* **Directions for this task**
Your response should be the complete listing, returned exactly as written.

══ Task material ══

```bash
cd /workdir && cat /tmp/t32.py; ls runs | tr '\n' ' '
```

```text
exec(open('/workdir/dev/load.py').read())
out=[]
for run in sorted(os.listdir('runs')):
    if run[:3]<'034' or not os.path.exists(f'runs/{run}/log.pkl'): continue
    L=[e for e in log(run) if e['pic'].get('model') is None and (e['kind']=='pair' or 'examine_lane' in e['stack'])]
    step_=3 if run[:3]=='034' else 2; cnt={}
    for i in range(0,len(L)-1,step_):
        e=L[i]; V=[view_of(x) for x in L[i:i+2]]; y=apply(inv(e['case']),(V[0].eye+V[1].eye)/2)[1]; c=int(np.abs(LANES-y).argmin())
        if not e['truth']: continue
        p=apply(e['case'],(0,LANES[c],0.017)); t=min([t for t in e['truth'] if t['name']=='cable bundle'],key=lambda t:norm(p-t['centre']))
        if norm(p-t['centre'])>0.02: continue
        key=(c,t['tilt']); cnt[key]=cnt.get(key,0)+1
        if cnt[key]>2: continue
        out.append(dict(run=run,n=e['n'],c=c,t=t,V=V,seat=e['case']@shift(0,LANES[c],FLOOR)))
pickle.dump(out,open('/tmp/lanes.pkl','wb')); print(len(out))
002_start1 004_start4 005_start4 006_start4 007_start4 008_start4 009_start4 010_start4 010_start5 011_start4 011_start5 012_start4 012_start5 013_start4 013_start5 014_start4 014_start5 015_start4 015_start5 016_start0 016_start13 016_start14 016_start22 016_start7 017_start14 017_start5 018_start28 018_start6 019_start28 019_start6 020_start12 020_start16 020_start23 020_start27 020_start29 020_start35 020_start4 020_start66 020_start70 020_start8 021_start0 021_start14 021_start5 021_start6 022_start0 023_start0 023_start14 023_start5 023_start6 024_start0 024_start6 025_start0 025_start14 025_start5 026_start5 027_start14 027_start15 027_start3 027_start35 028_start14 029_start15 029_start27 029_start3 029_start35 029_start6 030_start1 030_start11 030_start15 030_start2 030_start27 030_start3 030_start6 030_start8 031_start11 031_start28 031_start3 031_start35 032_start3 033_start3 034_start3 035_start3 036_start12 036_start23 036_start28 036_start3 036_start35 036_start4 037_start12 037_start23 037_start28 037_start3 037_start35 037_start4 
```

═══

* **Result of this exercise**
```bash
cd /workdir && cat /tmp/t32.py; ls runs | tr '\n' ' '
```

```text
exec(open('/workdir/dev/load.py').read())
out=[]
for run in sorted(os.listdir('runs')):
    if run[:3]<'034' or not os.path.exists(f'runs/{run}/log.pkl'): continue
    L=[e for e in log(run) if e['pic'].get('model') is None and (e['kind']=='pair' or 'examine_lane' in e['stack'])]
    step_=3 if run[:3]=='034' else 2; cnt={}
    for i in range(0,len(L)-1,step_):
        e=L[i]; V=[view_of(x) for x in L[i:i+2]]; y=apply(inv(e['case']),(V[0].eye+V[1].eye)/2)[1]; c=int(np.abs(LANES-y).argmin())
        if not e['truth']: continue
        p=apply(e['case'],(0,LANES[c],0.017)); t=min([t for t in e['truth'] if t['name']=='cable bundle'],key=lambda t:norm(p-t['centre']))
        if norm(p-t['centre'])>0.02: continue
        key=(c,t['tilt']); cnt[key]=cnt.get(key,0)+1
        if cnt[key]>2: continue
        out.append(dict(run=run,n=e['n'],c=c,t=t,V=V,seat=e['case']@shift(0,LANES[c],FLOOR)))
pickle.dump(out,open('/tmp/lanes.pkl','wb')); print(len(out))
002_start1 004_start4 005_start4 006_start4 007_start4 008_start4 009_start4 010_start4 010_start5 011_start4 011_start5 012_start4 012_start5 013_start4 013_start5 014_start4 014_start5 015_start4 015_start5 016_start0 016_start13 016_start14 016_start22 016_start7 017_start14 017_start5 018_start28 018_start6 019_start28 019_start6 020_start12 020_start16 020_start23 020_start27 020_start29 020_start35 020_start4 020_start66 020_start70 020_start8 021_start0 021_start14 021_start5 021_start6 022_start0 023_start0 023_start14 023_start5 023_start6 024_start0 024_start6 025_start0 025_start14 025_start5 026_start5 027_start14 027_start15 027_start3 027_start35 028_start14 029_start15 029_start27 029_start3 029_start35 029_start6 030_start1 030_start11 030_start15 030_start2 030_start27 030_start3 030_start6 030_start8 031_start11 031_start28 031_start3 031_start35 032_start3 033_start3 034_start3 035_start3 036_start12 036_start23 036_start28 036_start3 036_start35 036_start4 037_start12 037_start23 037_start28 037_start3 037_start35 037_start4 
```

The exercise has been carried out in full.